雨停了,但还是阴天。后来又开始下雨。
夏天一下雨,房间里就潮乎乎的,让人的心情也长了苔藓一样,阴郁,不开晴。
静安给葛涛打了两次电话,手机都是关机状态。
静安不知道哪个环节出了问题。
这一天,她在忐忑里度过。很不安。她觉得葛涛肯定出事了。否则的话,他怎么也会给静安打个电话报平安。
可是,静安一直没有等来葛涛的电话。
午后,有个顾客坐在椅子上打电话,打的是长途电话。
顾客打长途电话,静安能挣得多一些。
但这个人打电话打了很长时间,静安着急,担心葛涛打不进来电话,就催促顾客:“兄弟,打十分钟了,一分钟一块钱,已经花十块钱了。”

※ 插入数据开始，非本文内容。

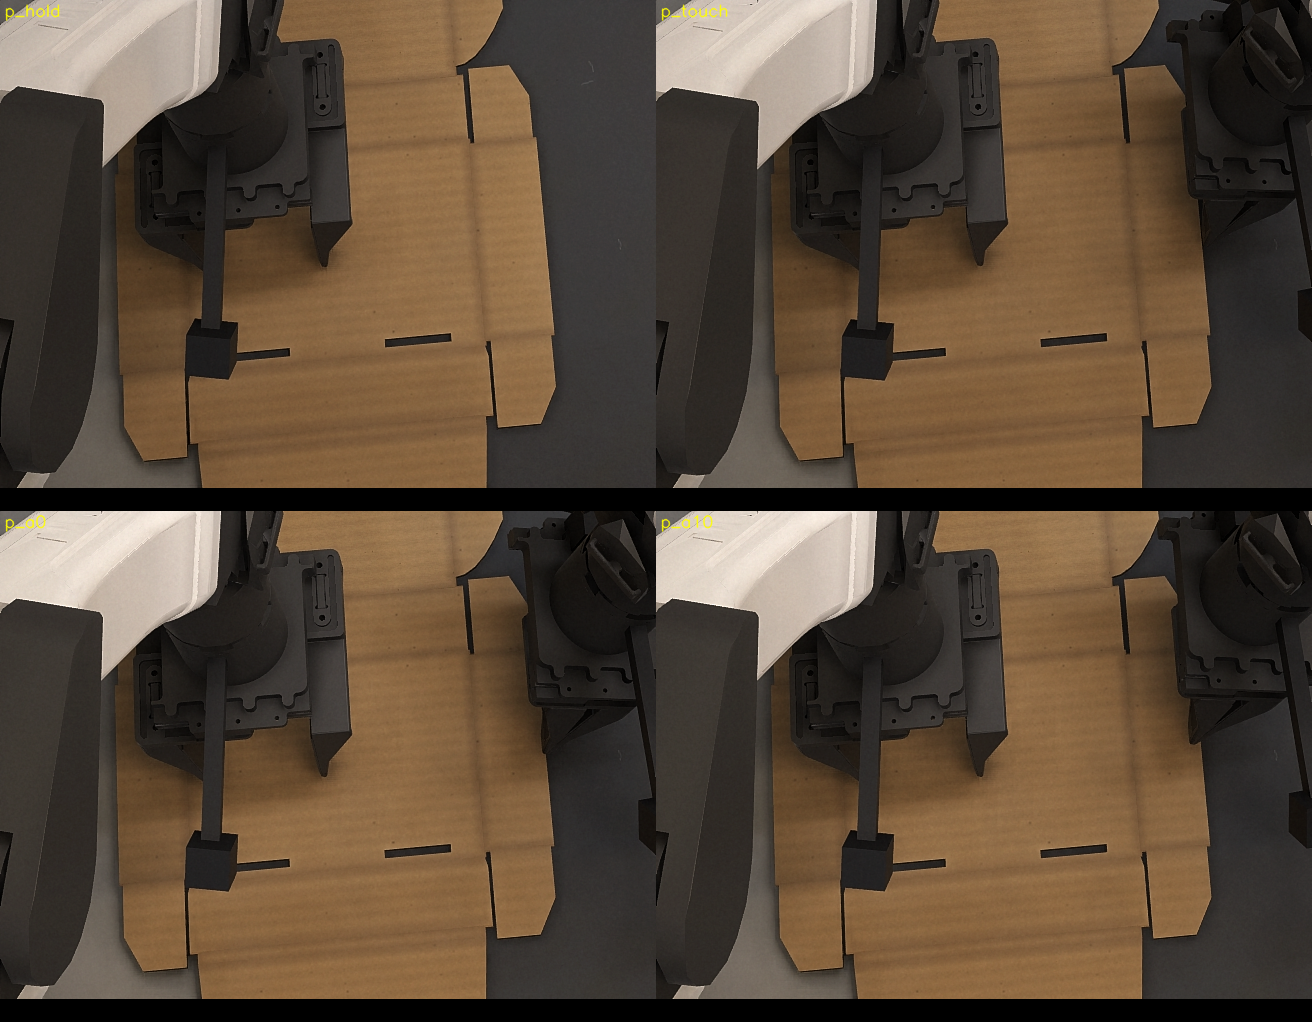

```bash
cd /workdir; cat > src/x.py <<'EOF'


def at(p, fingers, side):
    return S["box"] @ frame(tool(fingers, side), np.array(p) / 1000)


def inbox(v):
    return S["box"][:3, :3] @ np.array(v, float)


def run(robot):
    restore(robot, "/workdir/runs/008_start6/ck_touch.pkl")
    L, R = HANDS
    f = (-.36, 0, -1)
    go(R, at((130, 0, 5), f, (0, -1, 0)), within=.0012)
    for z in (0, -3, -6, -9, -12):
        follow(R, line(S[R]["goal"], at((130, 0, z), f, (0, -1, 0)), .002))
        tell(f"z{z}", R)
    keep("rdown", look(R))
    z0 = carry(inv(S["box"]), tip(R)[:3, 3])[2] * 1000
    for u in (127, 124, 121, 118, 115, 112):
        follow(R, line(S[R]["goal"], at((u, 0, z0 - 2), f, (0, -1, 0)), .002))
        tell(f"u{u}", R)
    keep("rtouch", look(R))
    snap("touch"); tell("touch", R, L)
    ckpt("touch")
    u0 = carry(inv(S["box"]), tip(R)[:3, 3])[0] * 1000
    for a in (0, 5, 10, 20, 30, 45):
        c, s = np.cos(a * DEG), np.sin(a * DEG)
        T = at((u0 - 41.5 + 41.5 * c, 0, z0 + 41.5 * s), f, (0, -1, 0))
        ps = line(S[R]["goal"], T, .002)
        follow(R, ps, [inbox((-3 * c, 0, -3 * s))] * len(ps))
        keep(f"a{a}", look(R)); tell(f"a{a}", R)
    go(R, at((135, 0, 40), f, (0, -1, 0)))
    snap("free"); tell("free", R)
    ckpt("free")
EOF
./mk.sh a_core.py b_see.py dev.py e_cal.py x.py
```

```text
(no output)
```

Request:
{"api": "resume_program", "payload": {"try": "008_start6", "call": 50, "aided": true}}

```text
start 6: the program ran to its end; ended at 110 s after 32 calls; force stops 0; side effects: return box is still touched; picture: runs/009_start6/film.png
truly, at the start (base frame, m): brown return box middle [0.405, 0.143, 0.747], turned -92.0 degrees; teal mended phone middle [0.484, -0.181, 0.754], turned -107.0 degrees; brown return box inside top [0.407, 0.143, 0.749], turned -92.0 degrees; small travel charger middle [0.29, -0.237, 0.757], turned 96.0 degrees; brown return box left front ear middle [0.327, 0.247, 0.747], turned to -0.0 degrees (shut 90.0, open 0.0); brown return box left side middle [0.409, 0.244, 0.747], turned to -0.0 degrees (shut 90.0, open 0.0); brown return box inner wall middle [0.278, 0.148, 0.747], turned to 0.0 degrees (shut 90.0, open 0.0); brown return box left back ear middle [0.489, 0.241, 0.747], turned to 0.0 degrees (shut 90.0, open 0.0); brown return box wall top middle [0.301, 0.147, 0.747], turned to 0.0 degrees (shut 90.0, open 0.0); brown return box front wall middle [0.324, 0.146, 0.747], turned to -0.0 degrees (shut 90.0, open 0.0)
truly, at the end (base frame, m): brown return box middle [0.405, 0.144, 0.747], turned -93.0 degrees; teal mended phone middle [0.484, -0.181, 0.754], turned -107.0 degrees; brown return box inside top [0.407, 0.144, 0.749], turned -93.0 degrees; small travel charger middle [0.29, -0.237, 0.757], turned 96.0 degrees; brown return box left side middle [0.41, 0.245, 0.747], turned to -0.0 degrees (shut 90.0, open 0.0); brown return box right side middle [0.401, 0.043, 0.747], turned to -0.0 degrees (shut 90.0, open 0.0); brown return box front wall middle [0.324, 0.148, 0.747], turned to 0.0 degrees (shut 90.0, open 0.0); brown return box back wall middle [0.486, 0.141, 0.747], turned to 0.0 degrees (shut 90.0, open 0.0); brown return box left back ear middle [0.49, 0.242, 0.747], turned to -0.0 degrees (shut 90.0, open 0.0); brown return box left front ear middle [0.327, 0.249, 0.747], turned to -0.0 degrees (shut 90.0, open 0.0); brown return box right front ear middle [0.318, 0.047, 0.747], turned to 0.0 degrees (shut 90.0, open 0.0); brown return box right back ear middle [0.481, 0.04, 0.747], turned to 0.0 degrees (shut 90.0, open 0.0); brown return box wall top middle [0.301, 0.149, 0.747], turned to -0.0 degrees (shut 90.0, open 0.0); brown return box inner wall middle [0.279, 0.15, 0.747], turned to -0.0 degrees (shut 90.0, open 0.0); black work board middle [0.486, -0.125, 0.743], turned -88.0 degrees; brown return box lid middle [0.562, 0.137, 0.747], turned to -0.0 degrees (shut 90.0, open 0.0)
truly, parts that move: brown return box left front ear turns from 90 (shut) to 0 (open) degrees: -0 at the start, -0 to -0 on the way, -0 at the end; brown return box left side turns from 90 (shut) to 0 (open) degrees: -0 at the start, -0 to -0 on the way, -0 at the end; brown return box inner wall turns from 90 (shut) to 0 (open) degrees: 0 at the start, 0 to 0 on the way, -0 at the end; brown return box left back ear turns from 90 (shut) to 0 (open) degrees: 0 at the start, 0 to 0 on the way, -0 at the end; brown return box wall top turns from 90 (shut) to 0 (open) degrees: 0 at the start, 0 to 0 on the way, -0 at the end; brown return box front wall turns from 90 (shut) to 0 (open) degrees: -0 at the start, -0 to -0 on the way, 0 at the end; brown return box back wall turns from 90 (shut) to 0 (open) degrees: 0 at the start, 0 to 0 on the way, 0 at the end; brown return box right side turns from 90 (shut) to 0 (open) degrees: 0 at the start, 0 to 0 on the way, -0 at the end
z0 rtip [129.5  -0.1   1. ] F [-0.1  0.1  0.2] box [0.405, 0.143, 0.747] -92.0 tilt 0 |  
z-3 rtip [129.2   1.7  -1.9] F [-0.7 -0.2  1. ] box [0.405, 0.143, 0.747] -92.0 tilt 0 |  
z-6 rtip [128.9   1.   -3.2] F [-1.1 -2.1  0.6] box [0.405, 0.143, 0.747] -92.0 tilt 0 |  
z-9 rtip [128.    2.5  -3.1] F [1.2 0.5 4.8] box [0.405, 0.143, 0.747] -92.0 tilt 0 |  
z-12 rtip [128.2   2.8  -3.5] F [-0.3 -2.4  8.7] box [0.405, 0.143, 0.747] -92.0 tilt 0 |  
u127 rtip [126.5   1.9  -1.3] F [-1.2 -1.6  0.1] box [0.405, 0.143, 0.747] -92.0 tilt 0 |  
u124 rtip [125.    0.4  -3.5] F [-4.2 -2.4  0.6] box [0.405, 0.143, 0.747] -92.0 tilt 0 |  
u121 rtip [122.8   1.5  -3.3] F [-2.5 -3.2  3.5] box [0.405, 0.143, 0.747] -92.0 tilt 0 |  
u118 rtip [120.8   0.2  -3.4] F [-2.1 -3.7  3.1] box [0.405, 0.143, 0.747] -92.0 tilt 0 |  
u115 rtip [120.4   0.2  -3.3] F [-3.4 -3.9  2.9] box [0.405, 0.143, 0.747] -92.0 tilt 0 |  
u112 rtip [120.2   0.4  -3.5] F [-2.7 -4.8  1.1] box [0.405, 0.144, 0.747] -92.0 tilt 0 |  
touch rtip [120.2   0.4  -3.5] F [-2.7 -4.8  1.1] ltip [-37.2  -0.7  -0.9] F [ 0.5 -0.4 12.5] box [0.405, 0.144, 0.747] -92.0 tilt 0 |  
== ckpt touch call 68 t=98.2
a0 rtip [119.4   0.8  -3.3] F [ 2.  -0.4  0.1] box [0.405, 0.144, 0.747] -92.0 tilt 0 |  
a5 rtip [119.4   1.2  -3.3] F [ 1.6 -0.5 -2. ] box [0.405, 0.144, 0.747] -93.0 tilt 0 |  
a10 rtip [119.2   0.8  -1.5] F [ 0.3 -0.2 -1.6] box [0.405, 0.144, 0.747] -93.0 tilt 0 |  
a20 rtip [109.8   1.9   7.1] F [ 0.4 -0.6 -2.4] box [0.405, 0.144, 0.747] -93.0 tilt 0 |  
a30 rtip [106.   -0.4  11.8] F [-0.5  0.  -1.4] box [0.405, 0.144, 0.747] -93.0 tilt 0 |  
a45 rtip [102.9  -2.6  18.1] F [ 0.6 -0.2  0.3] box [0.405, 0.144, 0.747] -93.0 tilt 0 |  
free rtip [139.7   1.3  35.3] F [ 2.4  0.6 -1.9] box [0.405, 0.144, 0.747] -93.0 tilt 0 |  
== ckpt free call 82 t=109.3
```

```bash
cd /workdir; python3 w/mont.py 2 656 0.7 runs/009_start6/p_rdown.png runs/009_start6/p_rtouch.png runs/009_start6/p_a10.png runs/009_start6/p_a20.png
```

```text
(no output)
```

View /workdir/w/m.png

顾客抬头看着静安,不悦地说:“咋地,你看我像没钱的人呢?”
静安不能再说什么。
后来她想,葛涛打不进来电话,会给她打个传呼报平安。
自己有点太焦虑了。
有时候,外面有顾客进门,一旦进来的是瘦高个子,静安就心惊,以为是六哥来了。
连冬儿都现静安的异常,她扬起小脸:“妈妈,你怎么了?不高兴了?”
静安敷衍地:“没咋地,妈妈就是有点心慌。”
静安给母亲打个电话,母亲跟父亲在商店里忙乎,没啥事。
静安给侯东来打个电话,手机没人接,打到办公室,里面有女秘书缩半拉舌头的声音。
这个周日,因为下雨,侯东来没有去老家看望父母,他去单位,说有些材料要整理一下。
静安问:“你挺好的?”
侯东来愣住了:“说事儿吧,怎么了?”
口气里有点被打扰的不耐烦。
静安忽略掉他的情绪:“没怎么,就是想给你打个电话,心里有点慌,担心你有事儿,你没事儿啊?”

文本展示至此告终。